February 28, 2022 – Last year’s global consumer spending boom should echo through this year, leading to another solid year of economic growth. After reaching a multi-decade high of 5.8 percent, real global economic growth is set to slow to 4.2 percent in 2022. Even at this lower pace, global growth will still be a percentage point higher than its average over the last decade.
Governments and central banks’ decisive actions to soften the blow to household finances during the 2020 lockdowns enabled the rapid rebound in 2021. Lifting of health restrictions and widespread vaccination led to the release of pent-up demand in advanced economies. Although the easy gains are now largely past, timely government support had the additional benefit of preventing lasting damage to labor markets and bolstering household finances.
Globally, nearly two-thirds of the jobs lost to the pandemic have already been regained,¹ and worldwide employment should surpass 2019 levels in 2022. Additionally, savings built up during the crisis remain available to further support spending going forward.² Together, these developments are now setting the stage for growth to remain elevated in 2022.
In any other time, the swiftness of the recovery would be welcome, in particular the record number of job openings spread across advanced economies at the start of a sustained synchronized cyclical upswing. However, just as past pandemics have proved to be only partial guides to understanding COVID-19’s trajectory,³ trends from previous global business cycles can only take us so far in anticipating what comes next. The unevenness of the recovery stretches the performance of models used to forecast economics and in business planning. Now more than ever, careful reading of the forces shaping key economic variables in the present, especially those related to the pandemic, are critical.
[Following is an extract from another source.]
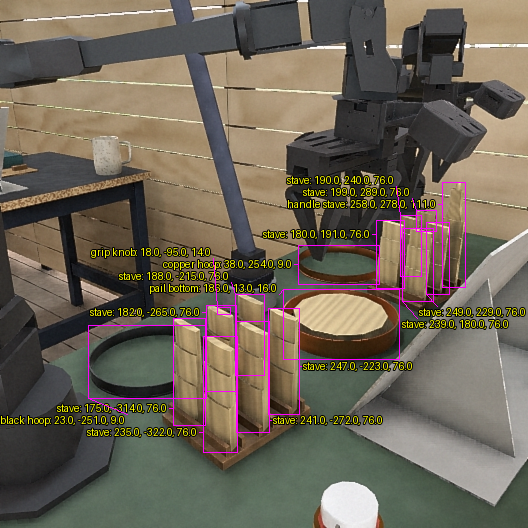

Traditional models of inflation, for example, do not incorporate the impact of infection, but maybe until the pandemic is over they should. Early in the pandemic, lockdowns imposed to slow the spread of the disease reduced spending and output at the same time. More recently, given medical advances, lockdowns generally have been more targeted and spending more resilient to the outbreaks. On the other hand, each outbreak now leads to more people getting sick and increases the probability of disrupting business as workers call in sick or are forced to quarantine.
On a global scale, differences in countries’ approaches to controlling outbreaks means that supply could be constrained in a key exporter—while demand remains robust in its key export markets—leading to shortages and rising prices. Across six markets tracked by the Visa Spending Momentum Index, each new infection per 10 workers on average resulted in one percentage point higher price inflation—a measure of the virus’ restraining effect on the productive capacity of the economy.